Posted By: WV Danimal

Re: Fathers with Daughters ? - 06/29/20 01:12 PM

He's only talking money so can save enough to UPGRADE to a Toyota! My daughter just turned 11 so I know I'll face the music someday as well. I can only hope that he is better than I was in those days. Good luck!
Posted By: GREENCOUNTYPETE

Re: Fathers with Daughters ? - 06/29/20 01:26 PM

the ford thing is a non issue , they can be serviceable vehicles it could be much worse he could have some sort of Dodge addiction.


money is something that should probably get talked about , it may stick it may not.

invite him over for a project , projects are great ways to see how a person works and work ethic is important it translates into effort in so many things and effort in being a good partner to your daughter is important.

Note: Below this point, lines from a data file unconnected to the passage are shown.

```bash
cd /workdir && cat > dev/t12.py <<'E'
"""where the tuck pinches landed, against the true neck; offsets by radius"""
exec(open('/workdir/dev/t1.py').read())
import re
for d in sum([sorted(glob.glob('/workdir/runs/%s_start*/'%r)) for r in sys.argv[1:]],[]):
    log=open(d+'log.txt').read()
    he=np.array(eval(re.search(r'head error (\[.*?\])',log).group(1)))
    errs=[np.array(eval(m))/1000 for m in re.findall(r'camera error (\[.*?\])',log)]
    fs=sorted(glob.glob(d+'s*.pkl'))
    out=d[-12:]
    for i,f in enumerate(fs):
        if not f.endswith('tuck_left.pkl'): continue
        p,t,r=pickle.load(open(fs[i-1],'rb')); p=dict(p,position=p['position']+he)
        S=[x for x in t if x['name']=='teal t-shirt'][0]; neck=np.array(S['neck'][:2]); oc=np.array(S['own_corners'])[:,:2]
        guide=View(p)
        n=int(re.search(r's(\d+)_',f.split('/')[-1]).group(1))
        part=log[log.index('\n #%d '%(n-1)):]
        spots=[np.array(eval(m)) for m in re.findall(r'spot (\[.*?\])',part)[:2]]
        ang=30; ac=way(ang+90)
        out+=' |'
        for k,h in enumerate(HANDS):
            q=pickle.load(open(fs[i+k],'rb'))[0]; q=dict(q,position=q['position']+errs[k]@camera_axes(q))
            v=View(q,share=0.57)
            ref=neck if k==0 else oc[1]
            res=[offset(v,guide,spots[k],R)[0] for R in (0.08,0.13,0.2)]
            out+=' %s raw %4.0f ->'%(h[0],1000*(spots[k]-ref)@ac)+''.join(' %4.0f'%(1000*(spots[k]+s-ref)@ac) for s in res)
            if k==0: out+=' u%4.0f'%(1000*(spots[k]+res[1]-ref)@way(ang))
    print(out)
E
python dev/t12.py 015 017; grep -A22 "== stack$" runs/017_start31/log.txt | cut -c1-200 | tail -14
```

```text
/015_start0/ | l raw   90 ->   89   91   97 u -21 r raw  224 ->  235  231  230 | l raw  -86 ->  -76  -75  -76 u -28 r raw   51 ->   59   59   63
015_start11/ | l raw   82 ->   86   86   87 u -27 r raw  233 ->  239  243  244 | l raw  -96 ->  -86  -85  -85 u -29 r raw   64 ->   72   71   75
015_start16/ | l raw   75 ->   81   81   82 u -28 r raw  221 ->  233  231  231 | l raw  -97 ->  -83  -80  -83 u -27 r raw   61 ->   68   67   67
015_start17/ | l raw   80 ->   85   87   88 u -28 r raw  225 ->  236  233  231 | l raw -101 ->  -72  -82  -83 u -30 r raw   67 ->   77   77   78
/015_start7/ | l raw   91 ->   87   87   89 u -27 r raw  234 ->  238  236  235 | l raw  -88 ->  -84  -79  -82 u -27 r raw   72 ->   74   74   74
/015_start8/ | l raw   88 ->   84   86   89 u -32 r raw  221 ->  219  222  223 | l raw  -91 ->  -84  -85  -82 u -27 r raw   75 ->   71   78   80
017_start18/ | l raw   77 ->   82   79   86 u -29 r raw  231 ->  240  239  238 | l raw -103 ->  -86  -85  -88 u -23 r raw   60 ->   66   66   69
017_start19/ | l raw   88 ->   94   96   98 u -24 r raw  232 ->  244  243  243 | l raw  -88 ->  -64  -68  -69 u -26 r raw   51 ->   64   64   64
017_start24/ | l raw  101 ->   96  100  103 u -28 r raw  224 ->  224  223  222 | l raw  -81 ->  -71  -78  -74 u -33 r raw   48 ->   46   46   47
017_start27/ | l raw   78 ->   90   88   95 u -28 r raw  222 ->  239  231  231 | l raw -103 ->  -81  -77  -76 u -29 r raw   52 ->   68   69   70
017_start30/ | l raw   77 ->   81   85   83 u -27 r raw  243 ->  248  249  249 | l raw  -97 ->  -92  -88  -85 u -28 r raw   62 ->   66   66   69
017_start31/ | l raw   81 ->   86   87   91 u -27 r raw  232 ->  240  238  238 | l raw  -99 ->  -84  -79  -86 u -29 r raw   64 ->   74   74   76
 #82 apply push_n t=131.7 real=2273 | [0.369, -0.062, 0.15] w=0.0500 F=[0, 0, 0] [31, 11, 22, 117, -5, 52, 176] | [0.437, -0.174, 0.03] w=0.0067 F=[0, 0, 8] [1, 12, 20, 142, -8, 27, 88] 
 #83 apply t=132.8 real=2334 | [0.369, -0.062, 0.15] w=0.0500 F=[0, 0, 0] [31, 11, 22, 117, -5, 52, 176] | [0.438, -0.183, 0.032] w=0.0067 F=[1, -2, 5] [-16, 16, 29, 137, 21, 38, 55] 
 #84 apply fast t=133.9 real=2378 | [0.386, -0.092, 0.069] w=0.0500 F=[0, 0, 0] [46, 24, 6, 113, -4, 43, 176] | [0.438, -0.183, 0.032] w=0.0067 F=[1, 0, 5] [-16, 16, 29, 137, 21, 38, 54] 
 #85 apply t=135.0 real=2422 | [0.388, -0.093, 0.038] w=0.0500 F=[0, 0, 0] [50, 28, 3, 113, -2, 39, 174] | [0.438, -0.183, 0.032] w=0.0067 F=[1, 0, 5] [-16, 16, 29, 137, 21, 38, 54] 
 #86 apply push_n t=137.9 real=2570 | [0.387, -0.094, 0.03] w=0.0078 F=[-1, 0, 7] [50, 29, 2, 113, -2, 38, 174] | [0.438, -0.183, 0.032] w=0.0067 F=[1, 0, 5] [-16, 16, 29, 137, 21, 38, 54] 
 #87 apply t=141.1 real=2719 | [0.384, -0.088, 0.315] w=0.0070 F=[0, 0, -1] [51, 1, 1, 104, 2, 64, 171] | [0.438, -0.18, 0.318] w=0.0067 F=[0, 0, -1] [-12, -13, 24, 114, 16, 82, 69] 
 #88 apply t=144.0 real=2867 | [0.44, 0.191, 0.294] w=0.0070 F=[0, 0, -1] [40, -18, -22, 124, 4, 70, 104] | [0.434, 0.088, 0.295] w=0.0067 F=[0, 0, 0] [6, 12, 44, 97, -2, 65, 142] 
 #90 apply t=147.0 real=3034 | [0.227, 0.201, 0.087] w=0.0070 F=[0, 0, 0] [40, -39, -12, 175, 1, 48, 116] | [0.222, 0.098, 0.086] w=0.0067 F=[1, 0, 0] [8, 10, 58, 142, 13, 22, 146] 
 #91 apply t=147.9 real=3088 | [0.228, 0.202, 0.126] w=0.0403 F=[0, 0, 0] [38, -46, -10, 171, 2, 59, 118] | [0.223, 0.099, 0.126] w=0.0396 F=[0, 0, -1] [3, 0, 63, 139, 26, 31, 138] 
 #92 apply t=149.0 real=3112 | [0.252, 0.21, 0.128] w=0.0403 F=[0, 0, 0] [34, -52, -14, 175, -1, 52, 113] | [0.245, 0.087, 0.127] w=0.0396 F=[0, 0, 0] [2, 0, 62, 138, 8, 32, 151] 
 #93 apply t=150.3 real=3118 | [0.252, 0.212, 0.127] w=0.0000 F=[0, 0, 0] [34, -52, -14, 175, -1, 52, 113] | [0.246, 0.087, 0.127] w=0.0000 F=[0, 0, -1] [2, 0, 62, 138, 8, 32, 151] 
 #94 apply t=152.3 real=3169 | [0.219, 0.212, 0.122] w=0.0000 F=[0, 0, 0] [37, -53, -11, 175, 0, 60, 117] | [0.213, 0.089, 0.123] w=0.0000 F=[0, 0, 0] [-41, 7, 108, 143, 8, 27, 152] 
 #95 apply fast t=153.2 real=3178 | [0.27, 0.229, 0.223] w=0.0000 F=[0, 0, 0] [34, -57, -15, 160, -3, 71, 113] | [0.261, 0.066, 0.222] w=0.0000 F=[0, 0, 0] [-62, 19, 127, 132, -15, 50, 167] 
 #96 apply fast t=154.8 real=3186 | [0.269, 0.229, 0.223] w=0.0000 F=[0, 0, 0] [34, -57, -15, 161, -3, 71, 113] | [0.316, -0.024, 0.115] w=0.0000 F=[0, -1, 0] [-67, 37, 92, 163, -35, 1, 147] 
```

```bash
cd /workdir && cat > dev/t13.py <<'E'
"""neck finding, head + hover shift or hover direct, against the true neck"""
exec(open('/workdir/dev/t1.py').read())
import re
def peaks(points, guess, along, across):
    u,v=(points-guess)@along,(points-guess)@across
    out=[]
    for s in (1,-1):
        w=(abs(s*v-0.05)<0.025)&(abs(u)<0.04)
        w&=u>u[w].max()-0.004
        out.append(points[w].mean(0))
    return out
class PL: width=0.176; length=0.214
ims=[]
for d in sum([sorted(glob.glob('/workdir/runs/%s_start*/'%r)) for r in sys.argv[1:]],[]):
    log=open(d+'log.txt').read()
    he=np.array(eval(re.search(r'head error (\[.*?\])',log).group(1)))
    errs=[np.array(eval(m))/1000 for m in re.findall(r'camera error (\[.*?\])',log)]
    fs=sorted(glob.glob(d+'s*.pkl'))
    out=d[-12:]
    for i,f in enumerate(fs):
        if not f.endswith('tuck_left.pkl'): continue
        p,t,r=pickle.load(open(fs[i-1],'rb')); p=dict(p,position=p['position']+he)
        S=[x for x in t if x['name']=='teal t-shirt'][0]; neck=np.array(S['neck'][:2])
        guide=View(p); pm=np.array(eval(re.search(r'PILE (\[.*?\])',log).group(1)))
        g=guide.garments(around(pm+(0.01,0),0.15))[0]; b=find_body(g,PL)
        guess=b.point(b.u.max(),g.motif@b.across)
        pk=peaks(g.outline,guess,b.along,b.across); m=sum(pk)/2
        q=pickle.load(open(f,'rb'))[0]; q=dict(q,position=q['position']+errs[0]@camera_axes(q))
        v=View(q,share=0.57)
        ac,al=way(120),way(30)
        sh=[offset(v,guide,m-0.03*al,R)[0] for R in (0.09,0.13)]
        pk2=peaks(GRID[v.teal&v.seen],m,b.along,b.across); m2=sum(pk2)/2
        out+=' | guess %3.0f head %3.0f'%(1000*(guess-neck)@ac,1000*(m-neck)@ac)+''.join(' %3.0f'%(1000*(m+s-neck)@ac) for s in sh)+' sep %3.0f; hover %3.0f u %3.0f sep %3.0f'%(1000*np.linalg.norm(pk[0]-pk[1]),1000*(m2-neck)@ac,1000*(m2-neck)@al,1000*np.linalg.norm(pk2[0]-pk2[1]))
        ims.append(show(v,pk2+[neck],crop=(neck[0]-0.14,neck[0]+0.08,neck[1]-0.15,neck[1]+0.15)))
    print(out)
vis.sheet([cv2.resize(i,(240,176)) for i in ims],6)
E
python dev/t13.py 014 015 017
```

depending on the project or a ride along trapping you should be able to steer a conversation towards fiduciary responsibility.
Posted By: HobbieTrapper

Re: Fathers with Daughters ? - 06/29/20 01:37 PM

Originally Posted by Donnie H
Start now...it may get worse...lol
Does he hunt, trap, or shoot ?
Got to ask about that...


He is a avid hunter, not trapping yet but has spent time in the fur shed with me.


Originally Posted by loosegoose
Start now. Get to know him, if there's things you don't like or that he doesn't know or understand, mentor him into the kind of man you want for your daughter. Of she loves him, there's likely nothing you can do to make her feel any different.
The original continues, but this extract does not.